Hello my dear readers,
this blog will be different than my blogs before because we went to the UBC archives with my ASTU class and I will tell you a bit about my experiences there. The fonds in archives are collected in the natural order of the activities of for example authors like Joy Kogawa. Collections are artificial. They are often created by individuals or organizations and most of the time focused on a certain topic, person, event etc.
I have never been thinking about the fact that libraries and archives could be organized differently and how thought through the system behind this organization is.
Seeing the documents Joy Kogawa used to write the book Obasan, the rejections from publishers, the letters of good friends or just the letters from elementary school kids talking about their impressions of her book made me think about where a book actually begins and if it ever ends.
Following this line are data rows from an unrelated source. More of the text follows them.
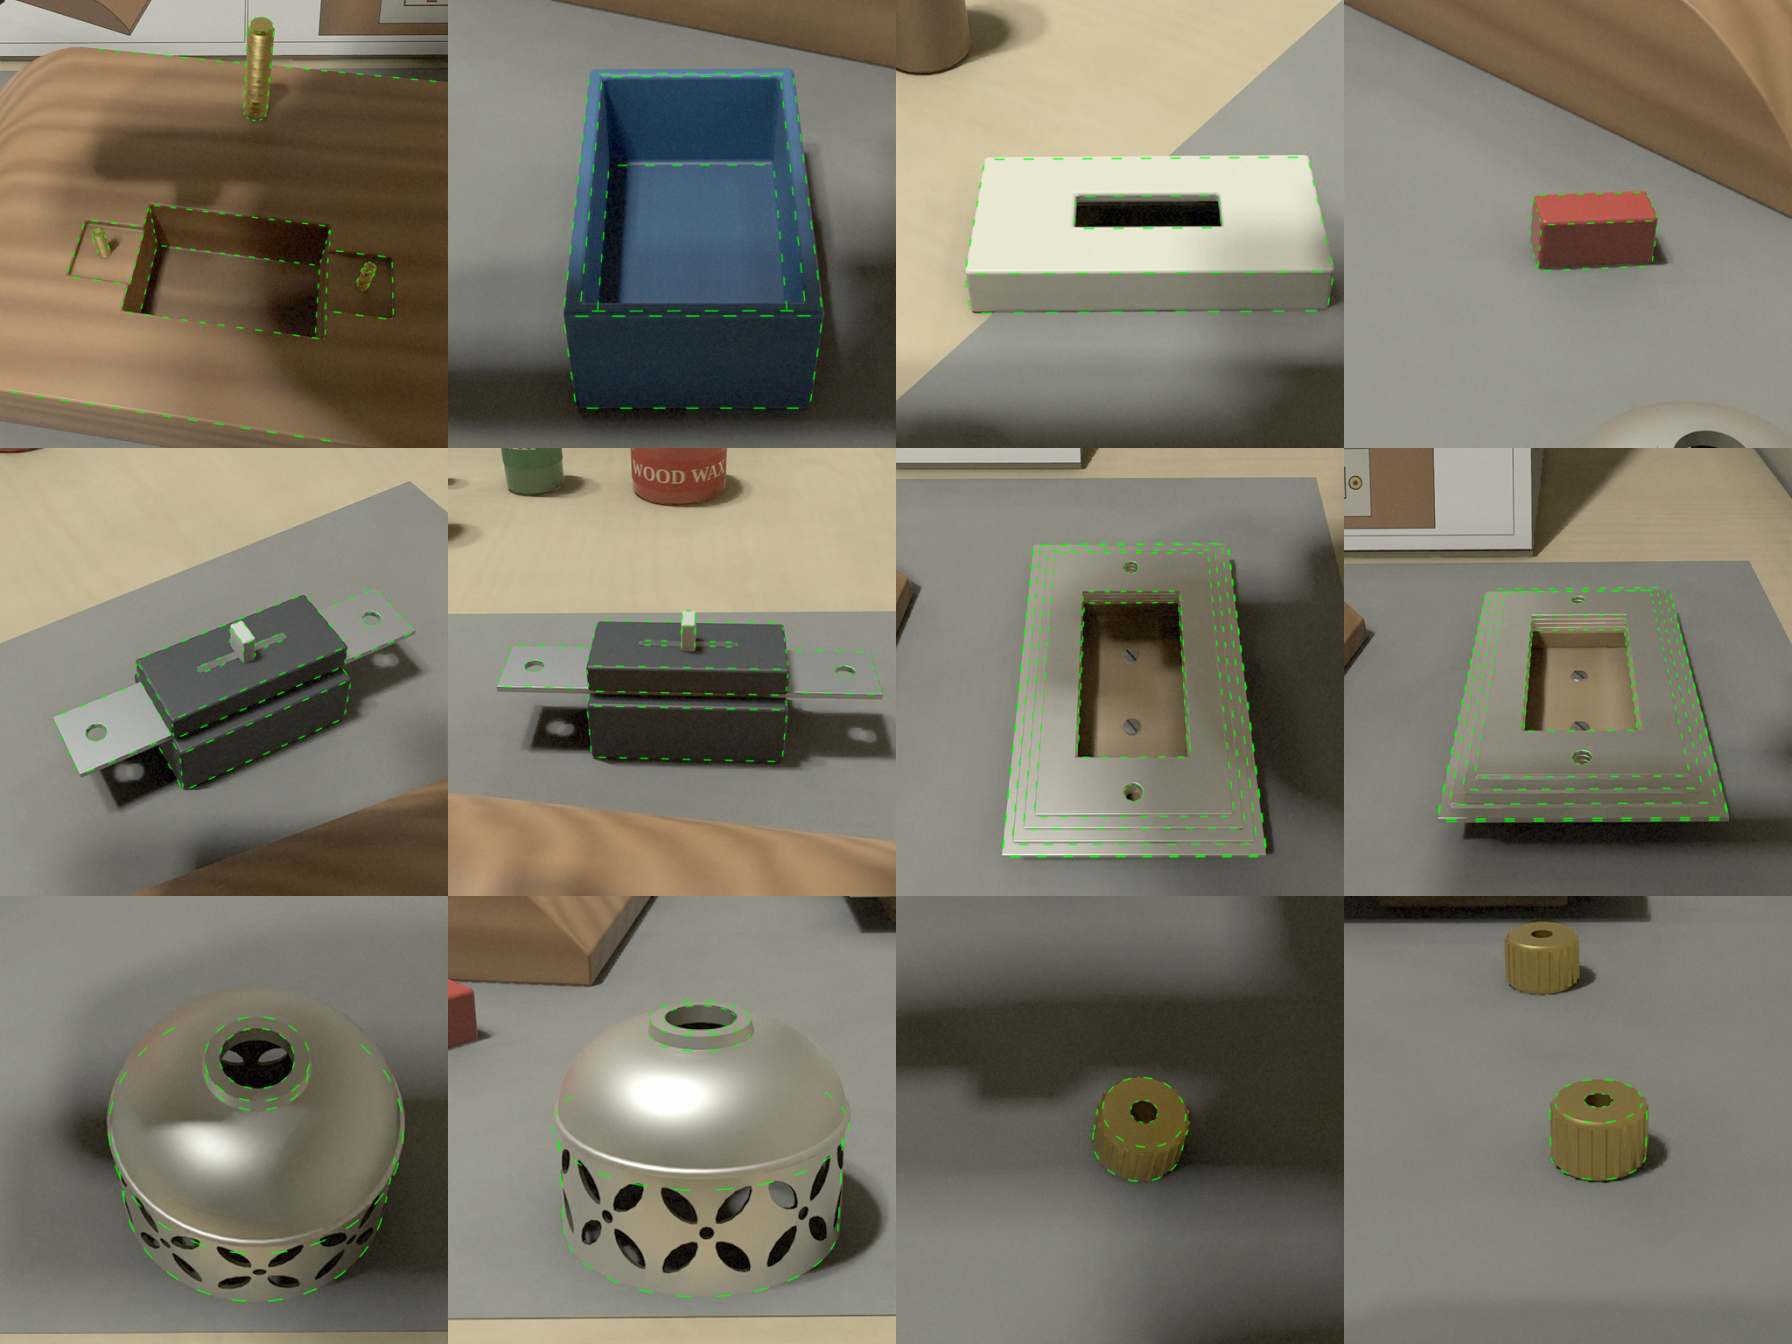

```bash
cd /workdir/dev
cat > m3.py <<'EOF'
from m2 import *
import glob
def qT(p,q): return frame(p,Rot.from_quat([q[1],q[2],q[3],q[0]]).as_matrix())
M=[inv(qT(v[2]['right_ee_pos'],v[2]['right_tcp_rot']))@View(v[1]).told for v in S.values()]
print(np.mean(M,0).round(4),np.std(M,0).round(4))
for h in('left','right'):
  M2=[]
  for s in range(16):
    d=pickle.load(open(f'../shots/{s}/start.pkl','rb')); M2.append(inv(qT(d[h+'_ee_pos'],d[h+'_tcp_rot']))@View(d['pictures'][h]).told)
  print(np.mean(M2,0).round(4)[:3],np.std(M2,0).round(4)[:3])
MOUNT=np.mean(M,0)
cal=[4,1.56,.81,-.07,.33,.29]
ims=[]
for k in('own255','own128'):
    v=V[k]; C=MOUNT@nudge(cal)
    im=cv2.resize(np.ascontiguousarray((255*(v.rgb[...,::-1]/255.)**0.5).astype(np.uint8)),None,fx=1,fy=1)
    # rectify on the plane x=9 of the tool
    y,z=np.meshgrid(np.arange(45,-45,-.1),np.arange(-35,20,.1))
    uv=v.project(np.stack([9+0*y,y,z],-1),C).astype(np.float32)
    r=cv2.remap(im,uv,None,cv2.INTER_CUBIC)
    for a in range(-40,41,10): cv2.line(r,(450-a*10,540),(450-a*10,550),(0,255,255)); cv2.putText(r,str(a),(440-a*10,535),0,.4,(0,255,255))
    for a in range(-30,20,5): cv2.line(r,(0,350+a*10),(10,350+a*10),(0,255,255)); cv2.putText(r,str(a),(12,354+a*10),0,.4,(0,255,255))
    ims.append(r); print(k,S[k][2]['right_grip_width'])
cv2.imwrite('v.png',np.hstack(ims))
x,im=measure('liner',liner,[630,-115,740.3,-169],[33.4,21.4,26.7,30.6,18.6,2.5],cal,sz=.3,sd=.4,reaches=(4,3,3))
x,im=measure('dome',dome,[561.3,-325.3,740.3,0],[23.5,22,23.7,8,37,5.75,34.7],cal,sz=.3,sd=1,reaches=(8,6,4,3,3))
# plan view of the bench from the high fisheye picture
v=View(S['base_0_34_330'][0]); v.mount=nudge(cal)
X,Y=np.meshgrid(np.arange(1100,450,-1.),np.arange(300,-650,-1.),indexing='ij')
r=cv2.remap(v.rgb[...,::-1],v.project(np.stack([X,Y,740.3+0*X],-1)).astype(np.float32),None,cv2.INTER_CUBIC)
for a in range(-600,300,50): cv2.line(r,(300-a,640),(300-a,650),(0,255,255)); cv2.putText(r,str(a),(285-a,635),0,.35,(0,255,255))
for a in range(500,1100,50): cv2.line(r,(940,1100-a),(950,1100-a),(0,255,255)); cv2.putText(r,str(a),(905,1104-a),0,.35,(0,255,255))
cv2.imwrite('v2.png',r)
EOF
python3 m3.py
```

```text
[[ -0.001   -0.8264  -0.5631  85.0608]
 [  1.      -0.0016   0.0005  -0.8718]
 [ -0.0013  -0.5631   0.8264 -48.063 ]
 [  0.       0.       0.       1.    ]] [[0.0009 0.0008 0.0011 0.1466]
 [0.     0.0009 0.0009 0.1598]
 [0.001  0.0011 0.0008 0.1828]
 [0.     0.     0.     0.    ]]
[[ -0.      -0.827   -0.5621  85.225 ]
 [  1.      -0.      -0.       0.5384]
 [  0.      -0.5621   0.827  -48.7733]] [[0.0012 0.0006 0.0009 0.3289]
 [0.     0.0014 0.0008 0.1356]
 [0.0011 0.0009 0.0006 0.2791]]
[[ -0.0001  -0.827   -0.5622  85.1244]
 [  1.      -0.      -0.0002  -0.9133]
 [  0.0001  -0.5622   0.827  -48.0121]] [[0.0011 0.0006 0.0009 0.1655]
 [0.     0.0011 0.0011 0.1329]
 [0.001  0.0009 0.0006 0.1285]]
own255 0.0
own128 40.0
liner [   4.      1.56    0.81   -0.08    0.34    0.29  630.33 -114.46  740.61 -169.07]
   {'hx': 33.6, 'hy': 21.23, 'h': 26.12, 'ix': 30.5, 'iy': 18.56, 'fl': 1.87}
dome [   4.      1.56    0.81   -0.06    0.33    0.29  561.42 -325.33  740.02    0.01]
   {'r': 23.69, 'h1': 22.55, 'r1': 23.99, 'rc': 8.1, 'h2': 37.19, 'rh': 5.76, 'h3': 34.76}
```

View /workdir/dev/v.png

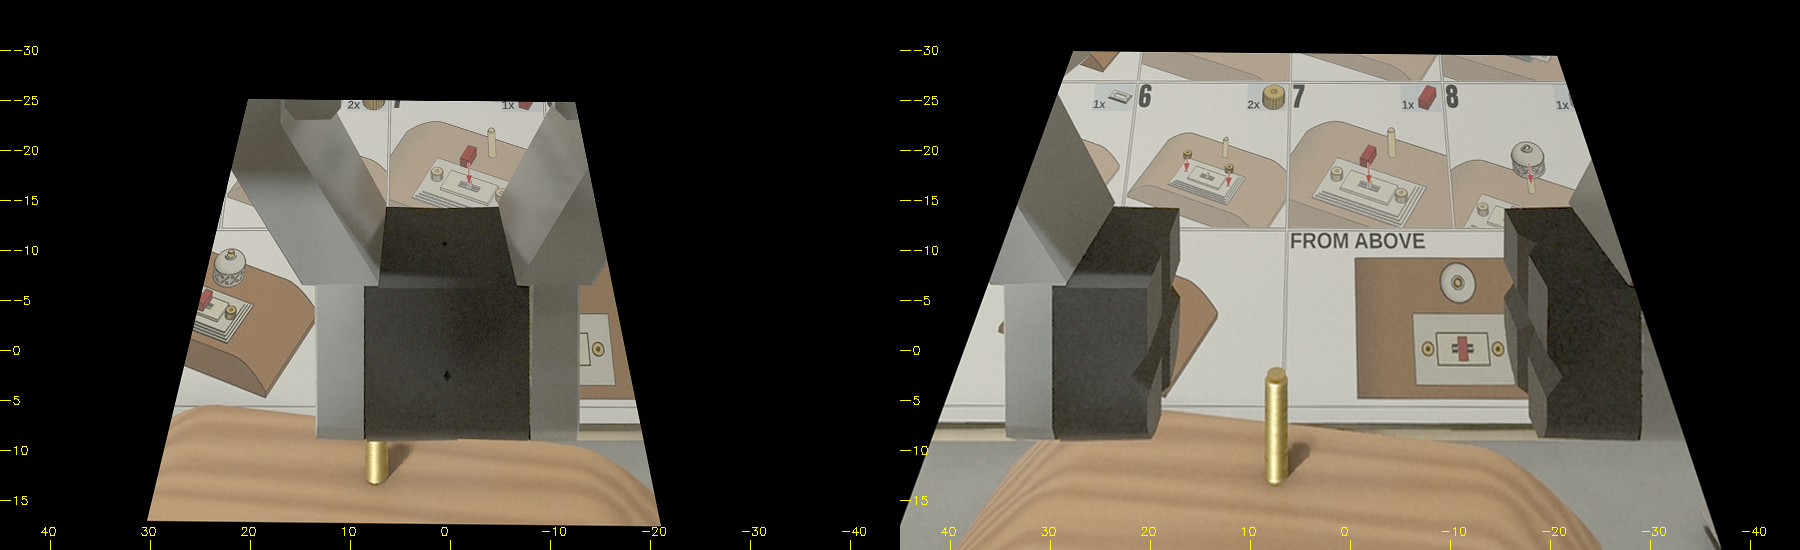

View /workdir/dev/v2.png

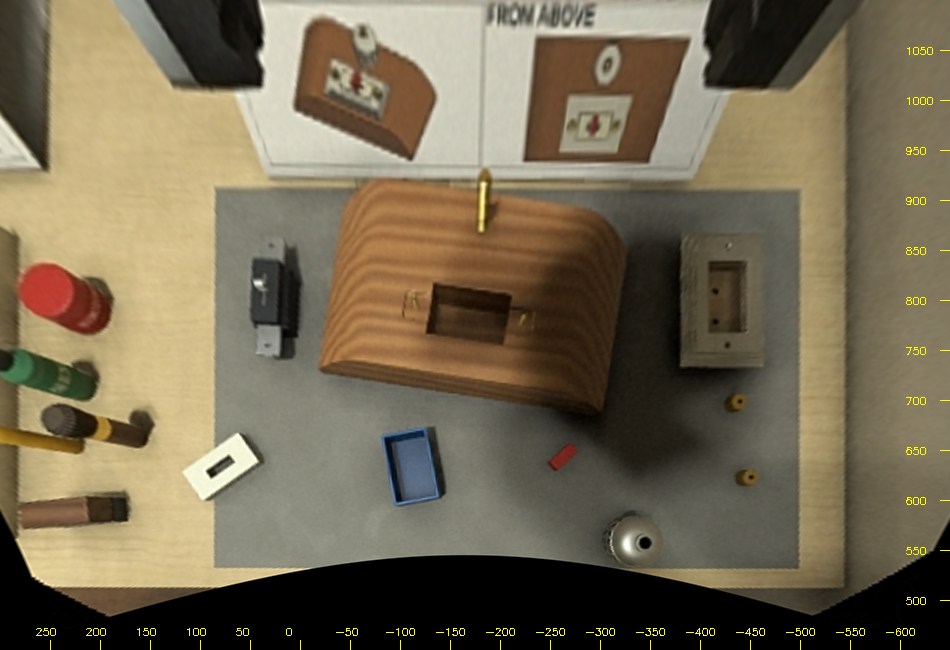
Examining the different folders on the tables in front of us it became obvious how much work the research for Obasan must have been. Various articles about the fate of the Japanese Canadians in the times of the second World war and documents about the deportation of Japanese Canadians make the deep wounds visible those times have left. I can not imagine how difficult the process of writing the book must have been for Kogawa.
I came to the conclusion that the story of Naomi and her family did not start on page one of the book Obasan. It started with the first document Kogawa read for her research, with the hundreds of notes she took and the letters she wrote and received. And the last page of the book is also not the end of the story as the end of the second world war wasn’t the end of the japanese-canadian misery. The story continues though teachers and professors reading her book with their students and every document that is added to Kogawa’s fond in the UBC archives.
I realized that the book Obasan is way more than just a book but actually shaped and influenced peoples lives.
This gave me a new perspective on the book’s place in the Canadian history. I already knew that it had an important part in the Redress Settlement Agreement in 1988 but seeing the letters Kogawa received after people have read her book, agreeing or disagreeing with her, writing poems and just expressing their emotions the book had released in them made me realize the impact she had on the population of Canada. Not only the Japanese Canadians but people who for example have never really heard of the tragedy thad happened in the last century responded to her book.
The book addresses the issues of the struggle if one should speak about trauma or just remain in silence. A book is not loud, it does not make noise itself. But it touched thousands of peoples’ hearts and made or makes them speak up. It keeps a country from forgetting a traumatic event and makes it remediate and learn from it. Seeing the resonance Kogawa created with her book impressed me a lot and made me overthink my view on how history is actually created and remembered.
Does Obasan influence how we see and remember history? Does it create biased memory which becomes collective? Or are books like Obasan about reminding people to not forget rather than reproduce history?